Le journal Frankfurter allgemeine Zeitung a remonté la chaîne de trois clusters, en Italie, aux USA et en Autriche (Rüb, Heil, et Löwenstein 2020) et montré, par exemple, comment le carnaval a lançé l’épidémie à la Nouvelle-Orléans. Le Monde a fait l’enquête pour Mulhouse (Chemin et Bacqué 2020) : ne cherchant des porteurs de virus que parmi des voyageurs venant de Chine, les médecins ne pouvaient pas préconiser l’isolement des malades locaux les consulter après un rassemblement évangélique.

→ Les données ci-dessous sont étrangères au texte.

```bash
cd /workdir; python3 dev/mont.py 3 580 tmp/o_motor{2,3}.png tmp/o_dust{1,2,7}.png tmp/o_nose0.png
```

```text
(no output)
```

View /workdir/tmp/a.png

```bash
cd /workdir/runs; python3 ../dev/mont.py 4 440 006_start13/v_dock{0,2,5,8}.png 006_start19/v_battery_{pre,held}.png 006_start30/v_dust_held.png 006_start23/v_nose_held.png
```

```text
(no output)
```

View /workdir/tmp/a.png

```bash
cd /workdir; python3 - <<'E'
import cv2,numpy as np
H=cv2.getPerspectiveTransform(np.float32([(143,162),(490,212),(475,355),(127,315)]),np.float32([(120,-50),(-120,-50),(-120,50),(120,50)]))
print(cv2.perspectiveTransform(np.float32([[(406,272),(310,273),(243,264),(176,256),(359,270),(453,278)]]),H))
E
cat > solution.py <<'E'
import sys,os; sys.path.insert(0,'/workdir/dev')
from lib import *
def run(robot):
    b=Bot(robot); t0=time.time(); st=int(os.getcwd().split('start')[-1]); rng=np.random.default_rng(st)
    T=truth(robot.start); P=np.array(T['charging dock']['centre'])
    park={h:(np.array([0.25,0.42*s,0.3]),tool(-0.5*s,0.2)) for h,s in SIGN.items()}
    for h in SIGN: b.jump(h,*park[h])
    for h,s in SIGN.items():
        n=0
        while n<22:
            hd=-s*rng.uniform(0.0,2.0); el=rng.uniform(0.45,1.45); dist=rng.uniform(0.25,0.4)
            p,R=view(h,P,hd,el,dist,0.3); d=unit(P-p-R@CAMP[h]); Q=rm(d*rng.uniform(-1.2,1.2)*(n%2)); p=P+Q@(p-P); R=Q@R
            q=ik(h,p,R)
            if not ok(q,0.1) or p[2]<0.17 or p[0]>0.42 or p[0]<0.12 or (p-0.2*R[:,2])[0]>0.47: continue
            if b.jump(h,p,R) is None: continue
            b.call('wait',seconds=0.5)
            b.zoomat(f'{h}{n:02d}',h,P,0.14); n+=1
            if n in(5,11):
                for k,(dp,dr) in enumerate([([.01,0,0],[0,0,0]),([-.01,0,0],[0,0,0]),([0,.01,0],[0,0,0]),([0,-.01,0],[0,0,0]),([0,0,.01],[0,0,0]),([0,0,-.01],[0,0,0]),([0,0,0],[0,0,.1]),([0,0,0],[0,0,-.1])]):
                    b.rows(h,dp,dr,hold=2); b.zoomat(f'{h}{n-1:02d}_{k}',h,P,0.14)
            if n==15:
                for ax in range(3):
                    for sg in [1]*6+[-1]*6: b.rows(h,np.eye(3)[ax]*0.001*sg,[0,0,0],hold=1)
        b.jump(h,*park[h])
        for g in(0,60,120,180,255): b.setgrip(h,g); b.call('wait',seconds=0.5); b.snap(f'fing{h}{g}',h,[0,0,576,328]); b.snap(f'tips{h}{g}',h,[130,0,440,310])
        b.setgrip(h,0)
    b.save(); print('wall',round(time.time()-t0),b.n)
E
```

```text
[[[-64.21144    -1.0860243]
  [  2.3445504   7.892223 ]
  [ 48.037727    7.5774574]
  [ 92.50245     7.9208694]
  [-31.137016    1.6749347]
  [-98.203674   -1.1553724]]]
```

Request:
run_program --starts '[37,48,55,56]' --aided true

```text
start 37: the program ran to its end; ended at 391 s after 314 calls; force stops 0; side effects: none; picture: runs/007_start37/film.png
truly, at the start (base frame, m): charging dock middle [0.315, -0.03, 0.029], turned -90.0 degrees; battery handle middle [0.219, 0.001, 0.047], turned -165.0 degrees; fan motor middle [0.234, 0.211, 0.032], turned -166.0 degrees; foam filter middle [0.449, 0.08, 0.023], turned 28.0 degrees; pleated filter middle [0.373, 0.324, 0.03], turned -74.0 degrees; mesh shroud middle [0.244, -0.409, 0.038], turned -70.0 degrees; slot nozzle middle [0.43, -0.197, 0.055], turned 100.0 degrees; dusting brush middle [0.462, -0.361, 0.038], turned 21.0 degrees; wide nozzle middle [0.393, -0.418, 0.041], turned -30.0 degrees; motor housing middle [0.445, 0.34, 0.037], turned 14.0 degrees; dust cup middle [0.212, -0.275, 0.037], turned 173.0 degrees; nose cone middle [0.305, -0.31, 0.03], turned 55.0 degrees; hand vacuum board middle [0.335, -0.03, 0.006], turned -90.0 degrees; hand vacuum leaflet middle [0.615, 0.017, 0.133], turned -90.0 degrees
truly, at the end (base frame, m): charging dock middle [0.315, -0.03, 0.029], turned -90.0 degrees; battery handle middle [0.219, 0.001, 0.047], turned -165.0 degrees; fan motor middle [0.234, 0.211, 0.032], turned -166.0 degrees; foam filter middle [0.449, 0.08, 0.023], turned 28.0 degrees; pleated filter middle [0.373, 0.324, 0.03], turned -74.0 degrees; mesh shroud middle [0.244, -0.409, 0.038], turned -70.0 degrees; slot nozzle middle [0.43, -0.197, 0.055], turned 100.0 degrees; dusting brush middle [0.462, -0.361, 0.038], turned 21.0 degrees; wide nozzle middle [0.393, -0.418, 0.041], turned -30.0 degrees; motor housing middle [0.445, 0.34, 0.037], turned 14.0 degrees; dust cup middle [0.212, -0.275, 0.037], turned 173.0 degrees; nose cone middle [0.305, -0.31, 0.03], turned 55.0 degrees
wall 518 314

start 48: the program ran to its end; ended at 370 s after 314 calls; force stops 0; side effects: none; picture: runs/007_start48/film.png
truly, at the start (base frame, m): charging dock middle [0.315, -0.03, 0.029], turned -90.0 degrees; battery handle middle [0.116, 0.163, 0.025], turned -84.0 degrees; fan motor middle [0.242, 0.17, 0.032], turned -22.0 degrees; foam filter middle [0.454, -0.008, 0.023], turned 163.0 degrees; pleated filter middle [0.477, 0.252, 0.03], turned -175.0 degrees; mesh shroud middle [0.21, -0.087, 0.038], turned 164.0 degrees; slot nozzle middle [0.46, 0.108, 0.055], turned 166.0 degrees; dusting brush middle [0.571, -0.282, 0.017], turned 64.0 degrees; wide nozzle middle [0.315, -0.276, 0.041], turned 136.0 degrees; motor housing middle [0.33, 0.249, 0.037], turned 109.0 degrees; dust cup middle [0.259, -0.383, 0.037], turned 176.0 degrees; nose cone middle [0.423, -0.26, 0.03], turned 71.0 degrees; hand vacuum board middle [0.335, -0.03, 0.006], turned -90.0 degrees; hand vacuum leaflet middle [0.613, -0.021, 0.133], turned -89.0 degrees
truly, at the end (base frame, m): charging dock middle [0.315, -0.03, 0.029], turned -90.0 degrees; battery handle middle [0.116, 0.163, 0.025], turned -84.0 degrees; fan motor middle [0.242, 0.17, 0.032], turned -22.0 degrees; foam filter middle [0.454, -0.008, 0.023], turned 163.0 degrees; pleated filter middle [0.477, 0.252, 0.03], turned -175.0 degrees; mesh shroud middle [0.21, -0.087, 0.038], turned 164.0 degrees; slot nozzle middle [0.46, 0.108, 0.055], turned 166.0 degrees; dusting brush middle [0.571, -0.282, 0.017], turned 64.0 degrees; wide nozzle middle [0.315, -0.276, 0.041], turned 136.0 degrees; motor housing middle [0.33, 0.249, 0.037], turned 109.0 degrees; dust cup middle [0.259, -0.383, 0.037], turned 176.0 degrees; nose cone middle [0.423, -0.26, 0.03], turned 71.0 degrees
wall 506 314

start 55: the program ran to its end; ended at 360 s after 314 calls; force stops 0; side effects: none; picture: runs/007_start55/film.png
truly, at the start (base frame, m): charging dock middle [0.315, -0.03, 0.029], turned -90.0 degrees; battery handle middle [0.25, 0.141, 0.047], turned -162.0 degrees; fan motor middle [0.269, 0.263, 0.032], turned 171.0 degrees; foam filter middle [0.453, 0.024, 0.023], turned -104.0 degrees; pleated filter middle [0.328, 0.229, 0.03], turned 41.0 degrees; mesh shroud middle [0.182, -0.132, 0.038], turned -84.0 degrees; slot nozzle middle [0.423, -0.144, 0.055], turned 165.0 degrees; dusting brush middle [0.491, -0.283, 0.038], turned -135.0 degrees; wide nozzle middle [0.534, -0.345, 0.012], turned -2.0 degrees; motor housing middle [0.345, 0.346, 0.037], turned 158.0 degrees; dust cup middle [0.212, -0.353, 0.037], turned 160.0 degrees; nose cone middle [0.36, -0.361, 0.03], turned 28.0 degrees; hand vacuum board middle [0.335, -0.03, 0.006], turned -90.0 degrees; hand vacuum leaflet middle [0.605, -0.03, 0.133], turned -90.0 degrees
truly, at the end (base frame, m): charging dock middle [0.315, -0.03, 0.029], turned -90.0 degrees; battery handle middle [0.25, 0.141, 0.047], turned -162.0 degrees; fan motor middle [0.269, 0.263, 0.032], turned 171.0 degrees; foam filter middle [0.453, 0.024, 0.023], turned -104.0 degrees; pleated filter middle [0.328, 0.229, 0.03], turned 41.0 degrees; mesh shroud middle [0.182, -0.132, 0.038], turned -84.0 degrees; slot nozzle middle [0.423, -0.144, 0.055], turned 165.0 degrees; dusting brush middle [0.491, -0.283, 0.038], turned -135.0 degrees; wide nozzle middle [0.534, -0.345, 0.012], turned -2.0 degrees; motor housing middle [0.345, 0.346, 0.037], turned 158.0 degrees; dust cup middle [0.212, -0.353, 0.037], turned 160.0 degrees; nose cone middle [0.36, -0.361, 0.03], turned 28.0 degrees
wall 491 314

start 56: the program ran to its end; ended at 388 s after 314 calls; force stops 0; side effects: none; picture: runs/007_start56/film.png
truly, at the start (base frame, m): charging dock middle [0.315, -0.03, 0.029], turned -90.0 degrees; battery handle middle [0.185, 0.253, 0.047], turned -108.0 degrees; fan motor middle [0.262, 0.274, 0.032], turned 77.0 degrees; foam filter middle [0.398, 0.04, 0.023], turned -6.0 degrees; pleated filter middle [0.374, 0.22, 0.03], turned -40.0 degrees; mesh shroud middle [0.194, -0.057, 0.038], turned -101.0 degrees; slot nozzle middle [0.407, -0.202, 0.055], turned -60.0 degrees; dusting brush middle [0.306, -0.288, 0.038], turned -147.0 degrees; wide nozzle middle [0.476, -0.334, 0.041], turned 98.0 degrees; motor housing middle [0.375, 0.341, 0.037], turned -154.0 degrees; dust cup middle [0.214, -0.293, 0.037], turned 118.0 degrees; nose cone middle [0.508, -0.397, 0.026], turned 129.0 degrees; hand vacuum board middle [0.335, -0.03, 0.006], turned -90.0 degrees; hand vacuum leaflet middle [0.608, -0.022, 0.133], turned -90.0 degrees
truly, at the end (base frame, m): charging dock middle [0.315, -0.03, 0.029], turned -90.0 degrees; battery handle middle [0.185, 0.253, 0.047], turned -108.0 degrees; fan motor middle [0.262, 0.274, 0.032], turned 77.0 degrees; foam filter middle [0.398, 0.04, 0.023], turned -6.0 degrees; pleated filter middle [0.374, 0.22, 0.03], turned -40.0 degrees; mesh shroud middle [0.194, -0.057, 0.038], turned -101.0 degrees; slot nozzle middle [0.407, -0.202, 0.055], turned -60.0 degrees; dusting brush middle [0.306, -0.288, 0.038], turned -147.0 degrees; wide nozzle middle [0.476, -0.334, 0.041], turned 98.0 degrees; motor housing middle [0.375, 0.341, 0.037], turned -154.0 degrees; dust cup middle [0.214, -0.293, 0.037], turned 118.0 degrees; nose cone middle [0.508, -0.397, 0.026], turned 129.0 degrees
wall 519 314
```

Et personne n’avait posé la moindre question aux organisateurs - vers le 10 février, les autorités imaginaient que les porteurs du virus étaient uniquement des voyageurs venus de Chine. La première note officielle de la sous-préfecture date du 24 février, une semaine après les faits : elle ne préconise encore rien d’autre et se contente d’indiquer ce que demande le ministère (Santé Grand Est 2020). New York symbolise aujourd’hui cette erreur fondamentale. Deux siècles d’urbanisation mondiale n’ont pas donné aux métropoles la moindre capacité d’attention à ce qui se passe ailleurs. L’adage implicite de la mondialisation supposait que nous n’en connaîtrions que les bienfaits, certes inégalement répartis, et que ses coûts sociaux, y compris les épidémies, resteraient confinés au loin. L’intégration des réseaux urbains dans le capitalisme a escamoté la relation humaine. Les autres lointains sont assimilés plus ou moins à des robots avec lesquels nous commerçons. Le capitalisme fait des rapports humains des externalités qu’on peut exploiter sans les conforter. La crise pandémique vient démontrer l’inconsistance de cette orientation. L’OMS en est réduite à préconiser l’emploi de tests aux marges d’erreur considérables…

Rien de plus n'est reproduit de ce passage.